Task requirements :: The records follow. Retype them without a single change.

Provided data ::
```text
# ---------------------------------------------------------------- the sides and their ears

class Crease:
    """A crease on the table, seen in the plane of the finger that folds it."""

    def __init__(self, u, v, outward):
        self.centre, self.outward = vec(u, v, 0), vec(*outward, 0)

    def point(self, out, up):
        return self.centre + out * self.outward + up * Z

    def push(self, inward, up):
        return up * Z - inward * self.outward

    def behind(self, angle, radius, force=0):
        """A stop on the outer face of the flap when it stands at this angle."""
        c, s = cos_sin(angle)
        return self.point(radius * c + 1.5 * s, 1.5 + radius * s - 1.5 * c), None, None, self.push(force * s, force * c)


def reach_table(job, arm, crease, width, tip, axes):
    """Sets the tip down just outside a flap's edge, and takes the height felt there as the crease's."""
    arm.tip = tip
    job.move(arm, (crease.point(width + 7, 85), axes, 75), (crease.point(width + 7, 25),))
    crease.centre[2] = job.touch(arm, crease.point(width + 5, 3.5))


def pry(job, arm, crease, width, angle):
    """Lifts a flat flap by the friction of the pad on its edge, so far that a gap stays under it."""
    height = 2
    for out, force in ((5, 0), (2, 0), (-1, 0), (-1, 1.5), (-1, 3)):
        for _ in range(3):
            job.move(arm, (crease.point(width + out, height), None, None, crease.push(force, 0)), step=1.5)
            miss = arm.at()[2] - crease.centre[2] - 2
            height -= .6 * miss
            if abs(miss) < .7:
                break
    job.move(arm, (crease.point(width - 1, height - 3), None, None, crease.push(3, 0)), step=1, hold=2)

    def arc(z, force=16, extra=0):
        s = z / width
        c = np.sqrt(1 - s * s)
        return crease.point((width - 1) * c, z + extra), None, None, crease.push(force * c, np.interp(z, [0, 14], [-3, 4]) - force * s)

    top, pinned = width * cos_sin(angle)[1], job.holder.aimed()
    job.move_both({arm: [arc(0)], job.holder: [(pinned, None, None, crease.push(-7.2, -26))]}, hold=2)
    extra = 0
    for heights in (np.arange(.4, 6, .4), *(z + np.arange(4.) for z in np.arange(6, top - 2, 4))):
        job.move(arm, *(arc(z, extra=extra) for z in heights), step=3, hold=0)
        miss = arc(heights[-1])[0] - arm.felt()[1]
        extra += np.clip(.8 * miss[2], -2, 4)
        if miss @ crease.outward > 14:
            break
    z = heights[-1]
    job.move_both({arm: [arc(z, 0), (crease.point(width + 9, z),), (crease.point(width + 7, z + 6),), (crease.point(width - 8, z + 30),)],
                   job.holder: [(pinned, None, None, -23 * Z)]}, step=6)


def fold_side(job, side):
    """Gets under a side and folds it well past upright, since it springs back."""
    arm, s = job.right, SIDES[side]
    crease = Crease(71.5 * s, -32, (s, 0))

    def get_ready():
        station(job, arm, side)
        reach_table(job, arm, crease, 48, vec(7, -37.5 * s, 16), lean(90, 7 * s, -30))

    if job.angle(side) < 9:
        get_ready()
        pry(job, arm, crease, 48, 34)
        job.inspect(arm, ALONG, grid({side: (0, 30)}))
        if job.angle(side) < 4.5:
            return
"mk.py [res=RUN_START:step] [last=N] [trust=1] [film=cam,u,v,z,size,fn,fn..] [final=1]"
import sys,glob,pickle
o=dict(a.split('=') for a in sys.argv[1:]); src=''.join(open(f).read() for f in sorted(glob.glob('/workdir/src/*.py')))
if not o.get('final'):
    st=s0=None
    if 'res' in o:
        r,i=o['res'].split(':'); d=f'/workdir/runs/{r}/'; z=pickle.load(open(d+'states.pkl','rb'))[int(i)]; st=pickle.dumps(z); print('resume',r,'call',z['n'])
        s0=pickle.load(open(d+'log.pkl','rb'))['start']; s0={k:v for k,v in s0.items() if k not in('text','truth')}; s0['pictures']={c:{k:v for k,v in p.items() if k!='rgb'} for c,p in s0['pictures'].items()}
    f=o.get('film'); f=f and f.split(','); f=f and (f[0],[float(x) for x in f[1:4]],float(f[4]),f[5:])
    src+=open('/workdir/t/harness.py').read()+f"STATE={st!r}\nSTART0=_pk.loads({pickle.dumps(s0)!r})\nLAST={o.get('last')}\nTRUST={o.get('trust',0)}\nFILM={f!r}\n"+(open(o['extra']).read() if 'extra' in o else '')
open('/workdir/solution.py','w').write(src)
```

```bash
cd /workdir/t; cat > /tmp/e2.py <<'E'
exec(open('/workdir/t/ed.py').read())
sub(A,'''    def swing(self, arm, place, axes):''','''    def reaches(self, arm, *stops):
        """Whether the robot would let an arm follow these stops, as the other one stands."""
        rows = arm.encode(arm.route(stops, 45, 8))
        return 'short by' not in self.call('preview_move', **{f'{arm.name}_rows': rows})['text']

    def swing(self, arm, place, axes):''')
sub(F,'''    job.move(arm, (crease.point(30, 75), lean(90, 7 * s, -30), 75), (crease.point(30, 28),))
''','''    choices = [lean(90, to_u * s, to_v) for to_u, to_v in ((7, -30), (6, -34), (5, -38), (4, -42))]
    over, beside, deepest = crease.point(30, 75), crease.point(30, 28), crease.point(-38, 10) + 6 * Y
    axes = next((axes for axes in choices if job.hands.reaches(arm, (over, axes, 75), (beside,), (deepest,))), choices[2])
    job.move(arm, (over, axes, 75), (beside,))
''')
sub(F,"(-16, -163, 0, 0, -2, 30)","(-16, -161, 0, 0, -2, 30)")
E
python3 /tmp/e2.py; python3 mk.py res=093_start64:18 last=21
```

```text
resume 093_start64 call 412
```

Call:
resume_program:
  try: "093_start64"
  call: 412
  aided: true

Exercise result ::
```text
# ---------------------------------------------------------------- the sides and their ears

class Crease:
    """A crease on the table, seen in the plane of the finger that folds it."""

    def __init__(self, u, v, outward):
        self.centre, self.outward = vec(u, v, 0), vec(*outward, 0)

    def point(self, out, up):
        return self.centre + out * self.outward + up * Z

    def push(self, inward, up):
        return up * Z - inward * self.outward

    def behind(self, angle, radius, force=0):
        """A stop on the outer face of the flap when it stands at this angle."""
        c, s = cos_sin(angle)
        return self.point(radius * c + 1.5 * s, 1.5 + radius * s - 1.5 * c), None, None, self.push(force * s, force * c)


def reach_table(job, arm, crease, width, tip, axes):
    """Sets the tip down just outside a flap's edge, and takes the height felt there as the crease's."""
    arm.tip = tip
    job.move(arm, (crease.point(width + 7, 85), axes, 75), (crease.point(width + 7, 25),))
    crease.centre[2] = job.touch(arm, crease.point(width + 5, 3.5))


def pry(job, arm, crease, width, angle):
    """Lifts a flat flap by the friction of the pad on its edge, so far that a gap stays under it."""
    height = 2
    for out, force in ((5, 0), (2, 0), (-1, 0), (-1, 1.5), (-1, 3)):
        for _ in range(3):
            job.move(arm, (crease.point(width + out, height), None, None, crease.push(force, 0)), step=1.5)
            miss = arm.at()[2] - crease.centre[2] - 2
            height -= .6 * miss
            if abs(miss) < .7:
                break
    job.move(arm, (crease.point(width - 1, height - 3), None, None, crease.push(3, 0)), step=1, hold=2)

    def arc(z, force=16, extra=0):
        s = z / width
        c = np.sqrt(1 - s * s)
        return crease.point((width - 1) * c, z + extra), None, None, crease.push(force * c, np.interp(z, [0, 14], [-3, 4]) - force * s)

    top, pinned = width * cos_sin(angle)[1], job.holder.aimed()
    job.move_both({arm: [arc(0)], job.holder: [(pinned, None, None, crease.push(-7.2, -26))]}, hold=2)
    extra = 0
    for heights in (np.arange(.4, 6, .4), *(z + np.arange(4.) for z in np.arange(6, top - 2, 4))):
        job.move(arm, *(arc(z, extra=extra) for z in heights), step=3, hold=0)
        miss = arc(heights[-1])[0] - arm.felt()[1]
        extra += np.clip(.8 * miss[2], -2, 4)
        if miss @ crease.outward > 14:
            break
    z = heights[-1]
    job.move_both({arm: [arc(z, 0), (crease.point(width + 9, z),), (crease.point(width + 7, z + 6),), (crease.point(width - 8, z + 30),)],
                   job.holder: [(pinned, None, None, -23 * Z)]}, step=6)


def fold_side(job, side):
    """Gets under a side and folds it well past upright, since it springs back."""
    arm, s = job.right, SIDES[side]
    crease = Crease(71.5 * s, -32, (s, 0))

    def get_ready():
        station(job, arm, side)
        reach_table(job, arm, crease, 48, vec(7, -37.5 * s, 16), lean(90, 7 * s, -30))

    if job.angle(side) < 9:
        get_ready()
        pry(job, arm, crease, 48, 34)
        job.inspect(arm, ALONG, grid({side: (0, 30)}))
        if job.angle(side) < 4.5:
            return
"mk.py [res=RUN_START:step] [last=N] [trust=1] [film=cam,u,v,z,size,fn,fn..] [final=1]"
import sys,glob,pickle
o=dict(a.split('=') for a in sys.argv[1:]); src=''.join(open(f).read() for f in sorted(glob.glob('/workdir/src/*.py')))
if not o.get('final'):
    st=s0=None
    if 'res' in o:
        r,i=o['res'].split(':'); d=f'/workdir/runs/{r}/'; z=pickle.load(open(d+'states.pkl','rb'))[int(i)]; st=pickle.dumps(z); print('resume',r,'call',z['n'])
        s0=pickle.load(open(d+'log.pkl','rb'))['start']; s0={k:v for k,v in s0.items() if k not in('text','truth')}; s0['pictures']={c:{k:v for k,v in p.items() if k!='rgb'} for c,p in s0['pictures'].items()}
    f=o.get('film'); f=f and f.split(','); f=f and (f[0],[float(x) for x in f[1:4]],float(f[4]),f[5:])
    src+=open('/workdir/t/harness.py').read()+f"STATE={st!r}\nSTART0=_pk.loads({pickle.dumps(s0)!r})\nLAST={o.get('last')}\nTRUST={o.get('trust',0)}\nFILM={f!r}\n"+(open(o['extra']).read() if 'extra' in o else '')
open('/workdir/solution.py','w').write(src)
```

```bash
cd /workdir/t; cat > /tmp/e2.py <<'E'
exec(open('/workdir/t/ed.py').read())
sub(A,'''    def swing(self, arm, place, axes):''','''    def reaches(self, arm, *stops):
        """Whether the robot would let an arm follow these stops, as the other one stands."""
        rows = arm.encode(arm.route(stops, 45, 8))
        return 'short by' not in self.call('preview_move', **{f'{arm.name}_rows': rows})['text']

    def swing(self, arm, place, axes):''')
sub(F,'''    job.move(arm, (crease.point(30, 75), lean(90, 7 * s, -30), 75), (crease.point(30, 28),))
''','''    choices = [lean(90, to_u * s, to_v) for to_u, to_v in ((7, -30), (6, -34), (5, -38), (4, -42))]
    over, beside, deepest = crease.point(30, 75), crease.point(30, 28), crease.point(-38, 10) + 6 * Y
    axes = next((axes for axes in choices if job.hands.reaches(arm, (over, axes, 75), (beside,), (deepest,))), choices[2])
    job.move(arm, (over, axes, 75), (beside,))
''')
sub(F,"(-16, -163, 0, 0, -2, 30)","(-16, -161, 0, 0, -2, 30)")
E
python3 /tmp/e2.py; python3 mk.py res=093_start64:18 last=21
```

```text
resume 093_start64 call 412
```

Call:
resume_program:
  try: "093_start64"
  call: 412
  aided: true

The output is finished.